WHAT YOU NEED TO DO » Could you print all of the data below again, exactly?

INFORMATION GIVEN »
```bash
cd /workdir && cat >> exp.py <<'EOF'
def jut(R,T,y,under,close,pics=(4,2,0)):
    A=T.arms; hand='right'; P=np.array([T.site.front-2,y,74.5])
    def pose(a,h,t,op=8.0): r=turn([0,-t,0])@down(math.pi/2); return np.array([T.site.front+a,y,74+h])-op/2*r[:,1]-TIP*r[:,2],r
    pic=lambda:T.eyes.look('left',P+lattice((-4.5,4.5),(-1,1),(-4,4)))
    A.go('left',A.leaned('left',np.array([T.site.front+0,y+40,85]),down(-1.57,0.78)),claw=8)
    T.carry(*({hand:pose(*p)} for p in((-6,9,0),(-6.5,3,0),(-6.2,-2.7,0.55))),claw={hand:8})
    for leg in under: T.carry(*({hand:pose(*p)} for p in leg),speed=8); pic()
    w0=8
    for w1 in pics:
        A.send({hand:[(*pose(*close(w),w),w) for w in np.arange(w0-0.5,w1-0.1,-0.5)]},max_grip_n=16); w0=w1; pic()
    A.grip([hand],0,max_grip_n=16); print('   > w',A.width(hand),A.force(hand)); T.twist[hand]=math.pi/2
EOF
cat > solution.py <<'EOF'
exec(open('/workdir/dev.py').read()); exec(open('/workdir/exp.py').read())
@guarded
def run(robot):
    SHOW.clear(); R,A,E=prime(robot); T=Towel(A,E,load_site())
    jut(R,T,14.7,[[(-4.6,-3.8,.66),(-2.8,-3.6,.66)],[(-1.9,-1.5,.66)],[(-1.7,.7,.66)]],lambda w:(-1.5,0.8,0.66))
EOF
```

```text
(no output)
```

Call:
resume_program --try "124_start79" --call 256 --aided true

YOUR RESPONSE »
```bash
cd /workdir && cat >> exp.py <<'EOF'
def jut(R,T,y,under,close,pics=(4,2,0)):
    A=T.arms; hand='right'; P=np.array([T.site.front-2,y,74.5])
    def pose(a,h,t,op=8.0): r=turn([0,-t,0])@down(math.pi/2); return np.array([T.site.front+a,y,74+h])-op/2*r[:,1]-TIP*r[:,2],r
    pic=lambda:T.eyes.look('left',P+lattice((-4.5,4.5),(-1,1),(-4,4)))
    A.go('left',A.leaned('left',np.array([T.site.front+0,y+40,85]),down(-1.57,0.78)),claw=8)
    T.carry(*({hand:pose(*p)} for p in((-6,9,0),(-6.5,3,0),(-6.2,-2.7,0.55))),claw={hand:8})
    for leg in under: T.carry(*({hand:pose(*p)} for p in leg),speed=8); pic()
    w0=8
    for w1 in pics:
        A.send({hand:[(*pose(*close(w),w),w) for w in np.arange(w0-0.5,w1-0.1,-0.5)]},max_grip_n=16); w0=w1; pic()
    A.grip([hand],0,max_grip_n=16); print('   > w',A.width(hand),A.force(hand)); T.twist[hand]=math.pi/2
EOF
cat > solution.py <<'EOF'
exec(open('/workdir/dev.py').read()); exec(open('/workdir/exp.py').read())
@guarded
def run(robot):
    SHOW.clear(); R,A,E=prime(robot); T=Towel(A,E,load_site())
    jut(R,T,14.7,[[(-4.6,-3.8,.66),(-2.8,-3.6,.66)],[(-1.9,-1.5,.66)],[(-1.7,.7,.66)]],lambda w:(-1.5,0.8,0.66))
EOF
```

```text
(no output)
```

Call:
resume_program --try "124_start79" --call 256 --aided true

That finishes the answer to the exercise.